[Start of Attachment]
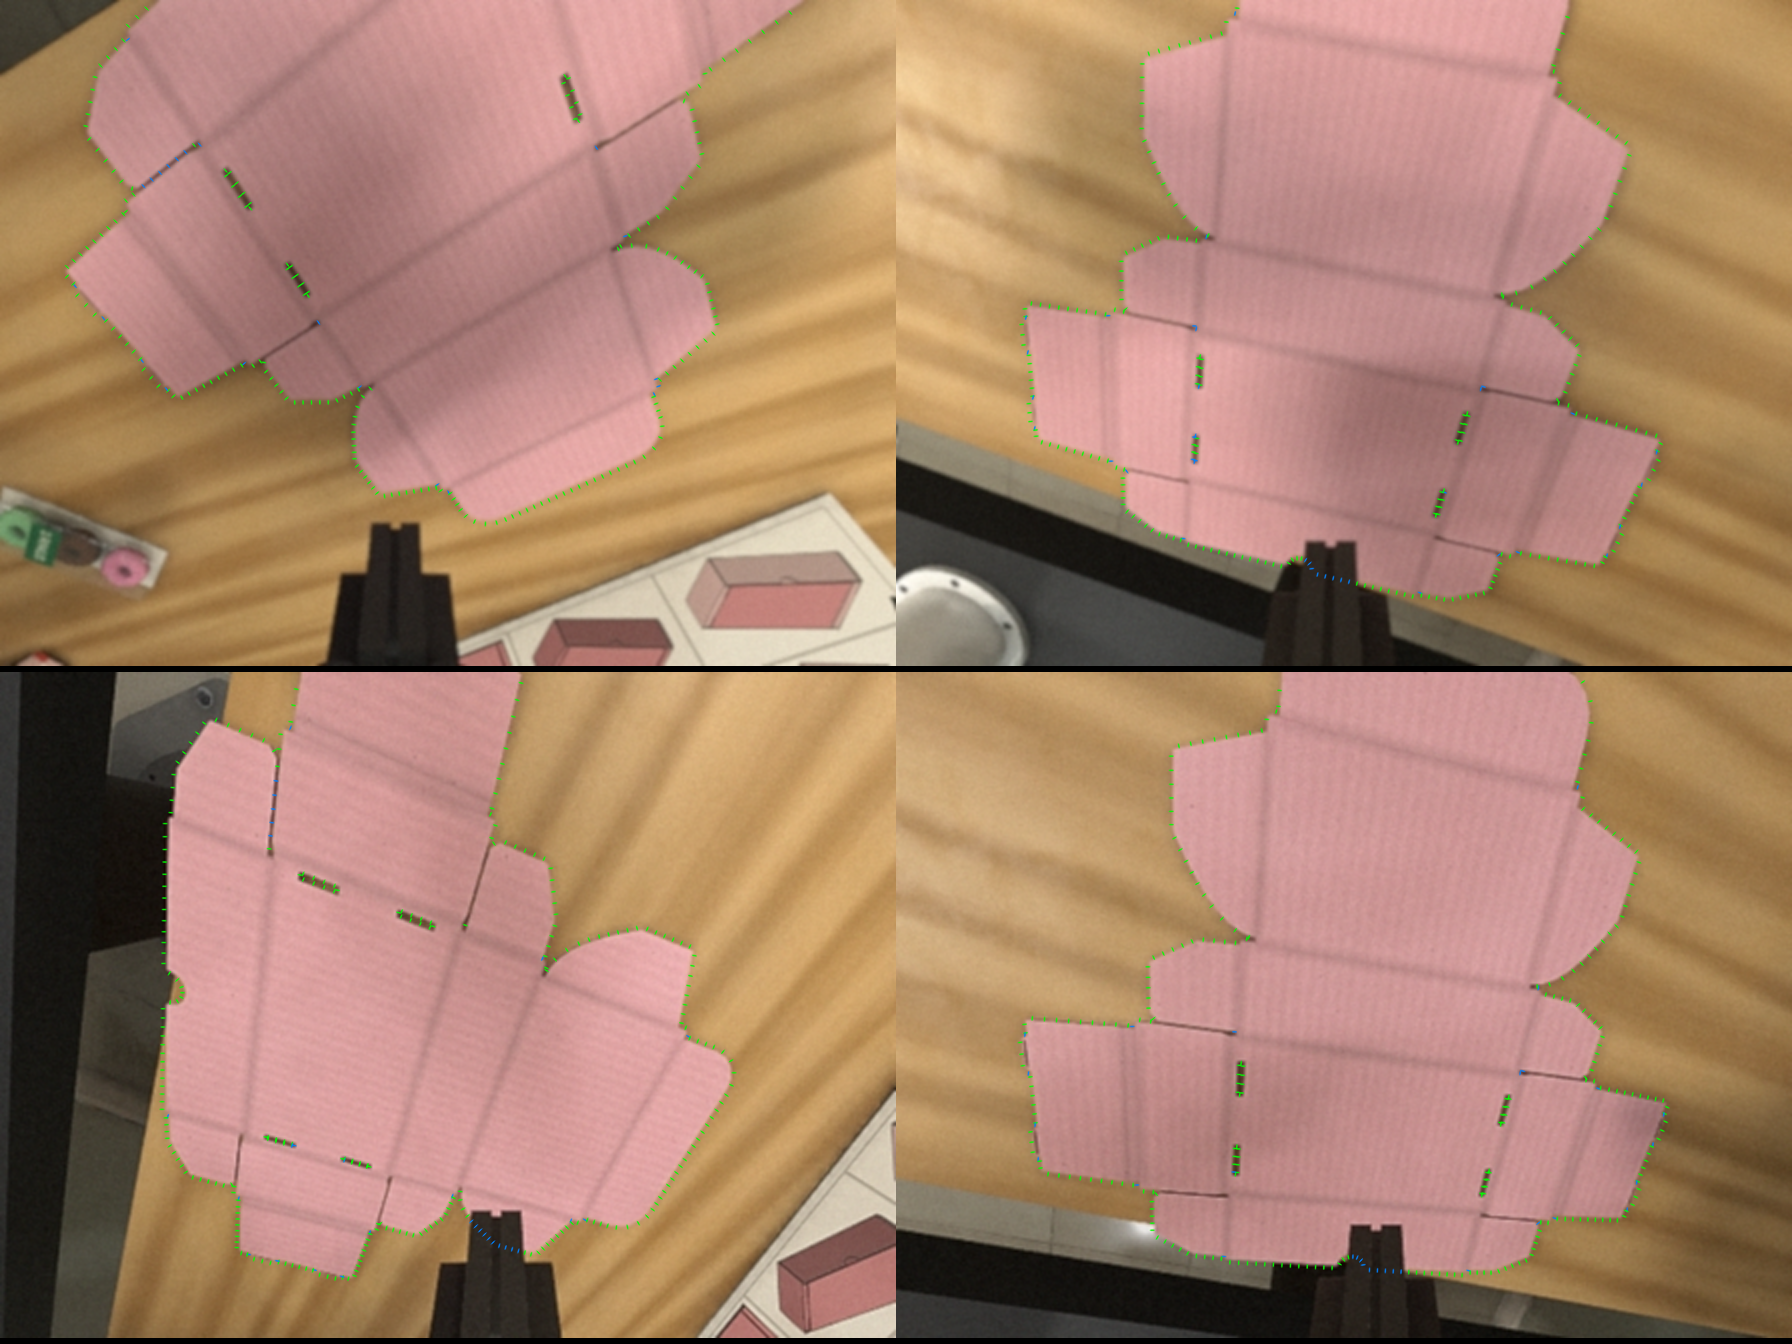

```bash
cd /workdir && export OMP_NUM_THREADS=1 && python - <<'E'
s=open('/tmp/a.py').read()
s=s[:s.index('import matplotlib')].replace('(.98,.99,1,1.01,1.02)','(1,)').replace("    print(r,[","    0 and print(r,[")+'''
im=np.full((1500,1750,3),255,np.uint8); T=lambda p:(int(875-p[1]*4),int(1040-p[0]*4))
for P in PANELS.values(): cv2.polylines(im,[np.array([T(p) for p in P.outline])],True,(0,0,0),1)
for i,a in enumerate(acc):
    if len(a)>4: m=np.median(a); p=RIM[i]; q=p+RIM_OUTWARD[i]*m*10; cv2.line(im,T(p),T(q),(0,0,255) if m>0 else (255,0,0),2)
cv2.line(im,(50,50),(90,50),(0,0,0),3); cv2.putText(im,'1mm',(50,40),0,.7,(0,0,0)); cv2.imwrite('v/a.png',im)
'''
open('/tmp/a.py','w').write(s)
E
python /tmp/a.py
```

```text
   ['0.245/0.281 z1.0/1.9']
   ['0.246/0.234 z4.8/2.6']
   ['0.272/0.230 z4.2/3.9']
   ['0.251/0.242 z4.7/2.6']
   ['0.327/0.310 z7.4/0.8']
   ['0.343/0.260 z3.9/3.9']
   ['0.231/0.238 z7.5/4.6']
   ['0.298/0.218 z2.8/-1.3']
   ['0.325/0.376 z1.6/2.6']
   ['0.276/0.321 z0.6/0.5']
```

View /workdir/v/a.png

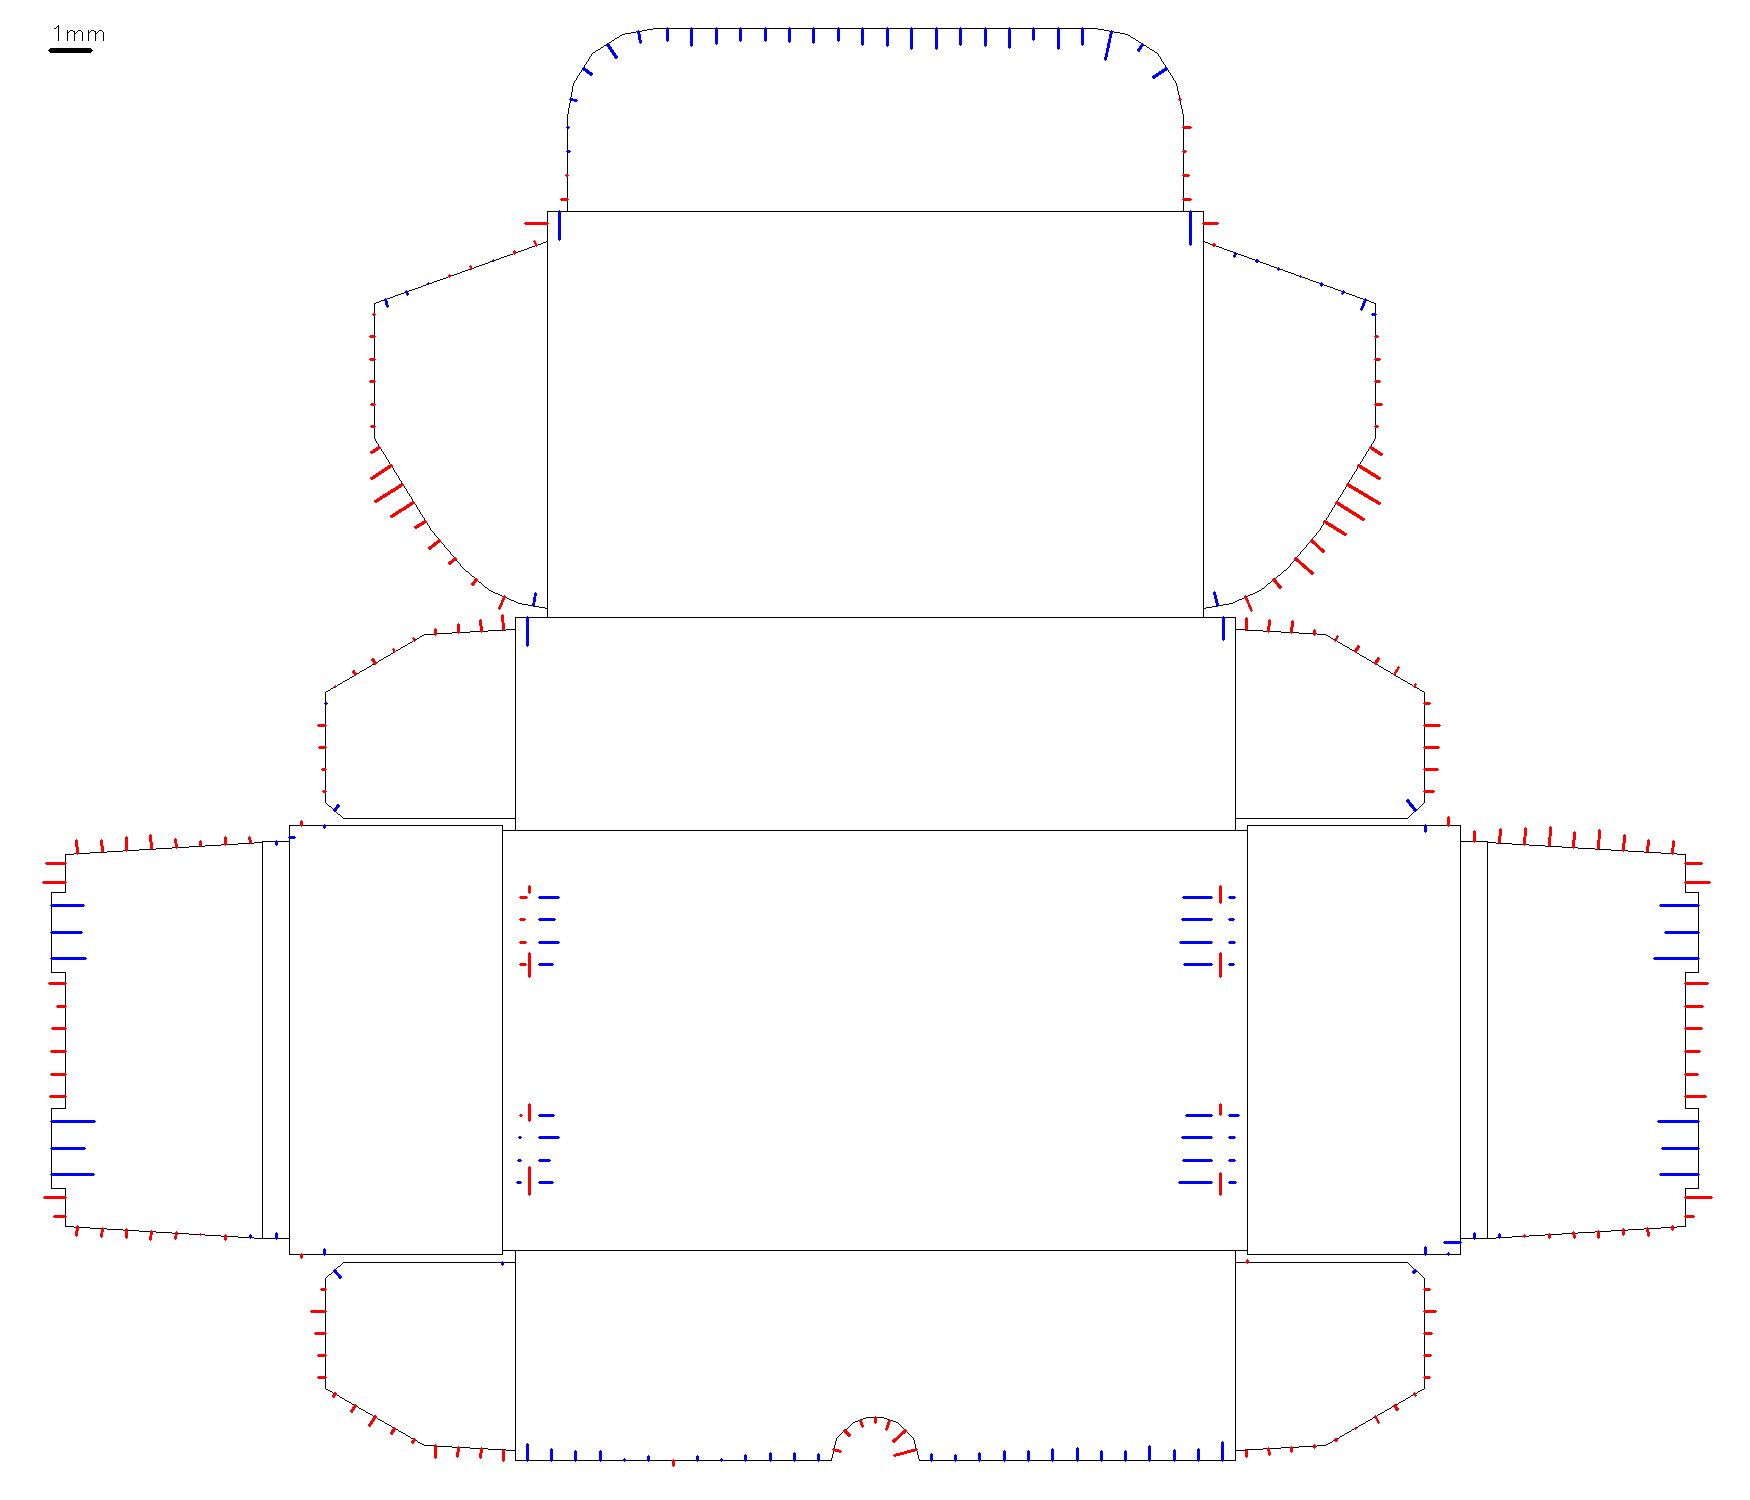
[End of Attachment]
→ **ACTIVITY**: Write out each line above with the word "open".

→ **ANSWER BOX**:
s=open('/tmp/a.py').read()
open('/tmp/a.py','w').write(s)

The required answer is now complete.